Mr. Bernstein had built a varied career by early 1963, when he became fascinated with the Beatles after reading British newspaper coverage of the hysteria that typically erupted at their concerts. He had by then presented a West Coast tour by Tito Puente and concerts by Miles Davis, Judy Garland, Tony Bennett, Nina Simone and Ruth Brown.
But getting the Beatles was not easy. At the General Artists Corporation, where Mr. Bernstein was earning $200 a week booking and promoting concerts, he was unable to stir up any interest among his colleagues, particularly after the agency’s representative in London assured him that the group was strictly a local phenomenon.
Mr. Bernstein persisted, telephoning the Beatles’ manager, Brian Epstein, at home in Liverpool in March 1963 and proposing they perform at Carnegie Hall. Mr. Epstein found the idea tantalizing but had reservations: the group’s early records, released in the United States on small labels, were getting no airplay and were not selling well, and he had no intention of having the Beatles fail in America.
Mr.
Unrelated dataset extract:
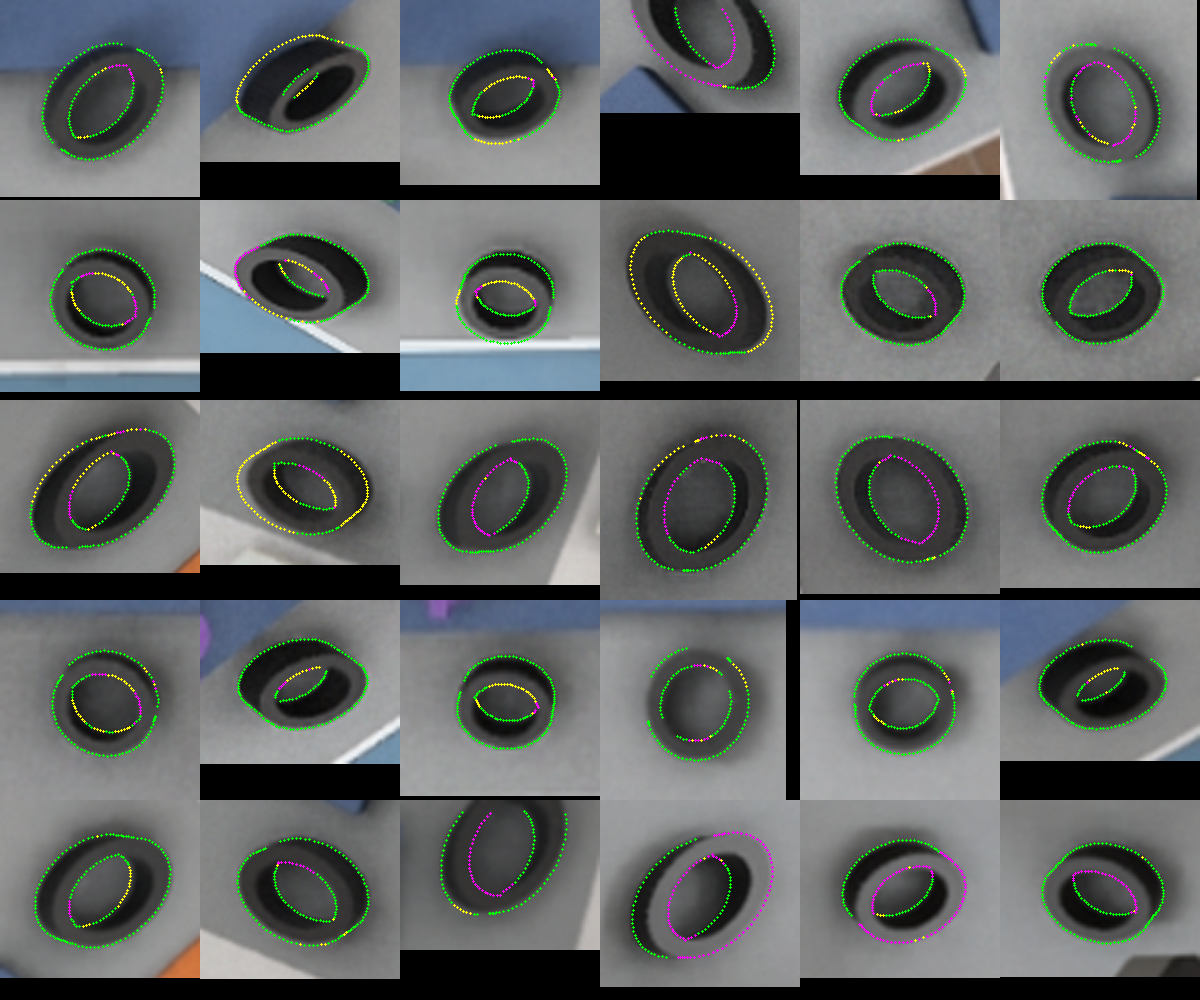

Bernstein offered $6,500 for two shows and proposed a date three months away. Mr. Epstein said he would not bring the group to New York before 1964, assuming they had made headway in the American market by then. Paging through his desk calendar, Mr. Bernstein proposed Feb. 12 — a national holiday (Lincoln’s Birthday in those days), when youngsters would be out of school. Mr. Epstein agreed, and Mr. Bernstein quickly booked two shows for that night.
As it turned out, Ed Sullivan had booked the group for three consecutive appearances on his Sunday-night variety show, where they appeared on Feb. 9. Mr. Epstein, meanwhile, persuaded Capitol Records to release the Beatles’ single “I Want to Hold Your Hand” in late December and to commit $40,000 to promoting the group and its album “Meet the Beatles.” (Capitol, the American affiliate of EMI, the band’s British label, had earlier turned down their recordings.) The Carnegie Hall shows sold out quickly.
After his success with the Beatles, Mr. Bernstein presented the Rolling Stones at Carnegie Hall. But complaining that the Stones’ fans were rude to the ushers, stood on the seats and generally made a mess of the stately hall, the Carnegie booking manager banned him from presenting shows there for several years. Instead, Mr. Bernstein presented the Kinks, the Animals and other British bands at the Paramount Theater in Times Square and the Academy of Music downtown.
In October 1964 Mr. Bernstein approached the management of Shea Stadium about a Beatles appearance. Stadium officials doubted that he could sell 55,600 tickets to a pop concert, but he knew better. The show quickly sold out. The Beatles received $180,000 for the show on Aug. 15, 1965; Mr. Bernstein said that after expenses he made a profit of only $6,500.
Mr. Bernstein booked the Beatles for a second Shea Stadium concert on Aug. 23, 1966. But because of the furor over John Lennon’s assertion that the band was more popular than Jesus, and perhaps also because of the fickleness of the teenage audience, thousands of tickets went unsold. The Beatles were fed up with live performances by that point, and when their 1966 North American tour ended, they retired from the stage, deciding to devote themselves instead to recording.
Mr. Bernstein tried to lure them back to Shea Stadium in 1967, reportedly offering them $1 million, but they were making no exceptions.
After the Beatles broke up in 1970, he tried regularly, in vain, to get them to reunite, first with lavish monetary offers and later with the promise that the money they raised would be used for disaster relief or charity.
In September 1976 he took out a full-page advertisement in The New York Times to propose that the Beatles perform, together or separately, in a globally televised concert at which ticketholders would donate food or clothing, to be distributed in impoverished countries.